On April 11 it seemed that the whole city turned out to celebrate. All the government buildings and many of the private houses were illuminated. Though the evening was misty, the illuminated dome of the Capitol could be seen for miles. Across the Potomac, Lee’s home, Arlington, was brightly lit, and thousands of freedmen gathered on the lawn to sing “The Year of Jubilee.” An immense throng of people, many carrying banners, poured into the semicircular driveway leading to the north portico of the White House. After repeated loud calls, the President appeared in a second-story window just under the portico, and “cheers upon cheers, wave after wave of applause, rolled up.” Lincoln began to read from his carefully prepared manuscript in order to avoid any misunderstanding or misinterpretation of his ideas, but the light was bad. After unsuccessfully trying to hold a candle in
one hand and the pages of his manuscript in the other, he beckoned to Noah Brooks, who took a place behind the draperies and held up the light while the President read. As he finished each page, he dropped it to the floor, where Tad scrambled about, collecting them and, growing restless, importuned his father for “another.”

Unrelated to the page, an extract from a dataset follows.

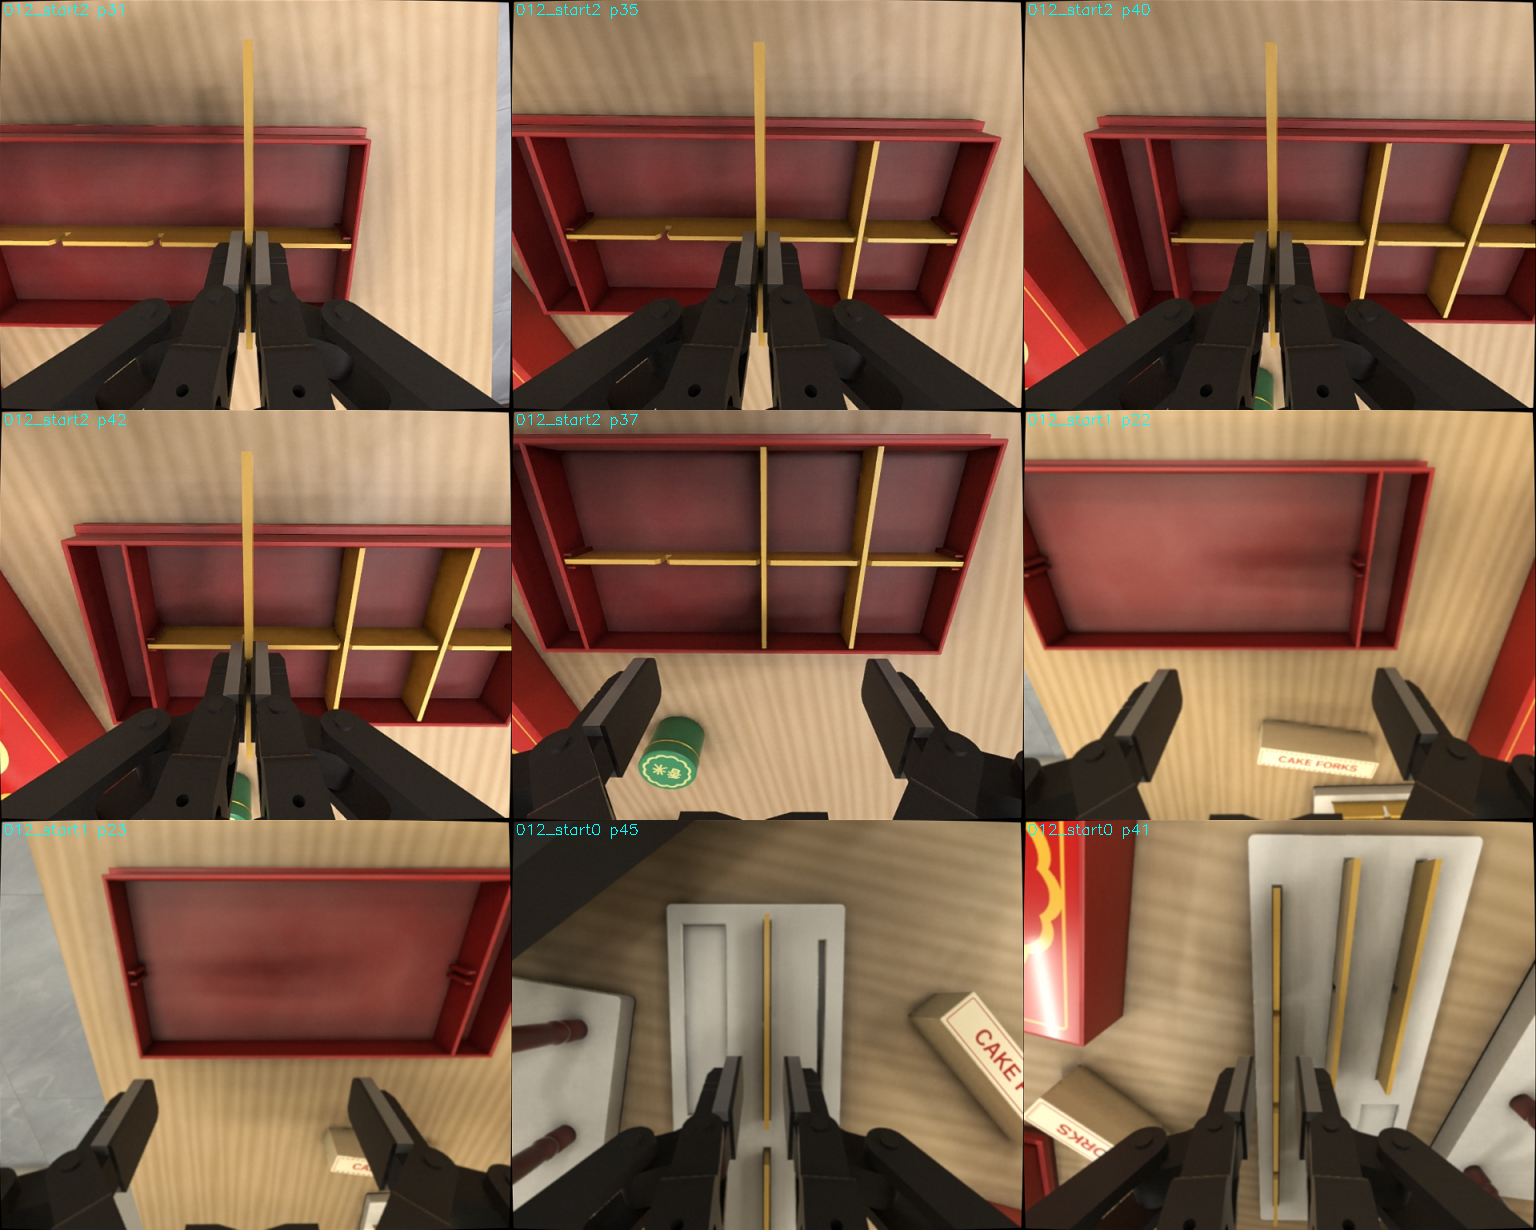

“We meet this evening, not in sorrow, but in gladness of heart,” the President began, and he expressed hope that the recent victories “give hope of a righteous and speedy peace.” Promising a day of national thanksgiving, he offered the nation’s gratitude to “Gen. Grant, his skilful officers, and brave men.” That much was to be expected—but the rest of the address was not at all what the crowd had anticipated. “The re-inauguration of the national authority” was his principal subject, and he warned that it was going to be “fraught with great difficulty,” the more so since “we, the loyal people, differ among ourselves as to the mode, manner, and means of reconstruction.”

The larger part of his address reviewed his relationship to the reconstructed government of Louisiana and offered a defense of that regime. It was not in every way satisfactory, he admitted, and it would be more credible if it was supported by twenty, thirty, or fifty thousand voters instead of the twelve thousand who participated in its election. But he raised the same question that he had asked Senator Trumbull during the recent session of Congress: “Can Louisiana be brought into proper practical relation with the Union
sooner
by
sustaining,
or by
discarding
her new State Government?” The answer, he thought, was obvious: “Concede that the new government of Louisiana is only to what it should be as the egg
is
to the fowl, we shall sooner have the fowl by hatching the egg than by smashing it.” And he reminded his listeners that if Louisiana was not readmitted, “we also reject one vote in favor of the proposed amendment to the national constitution.”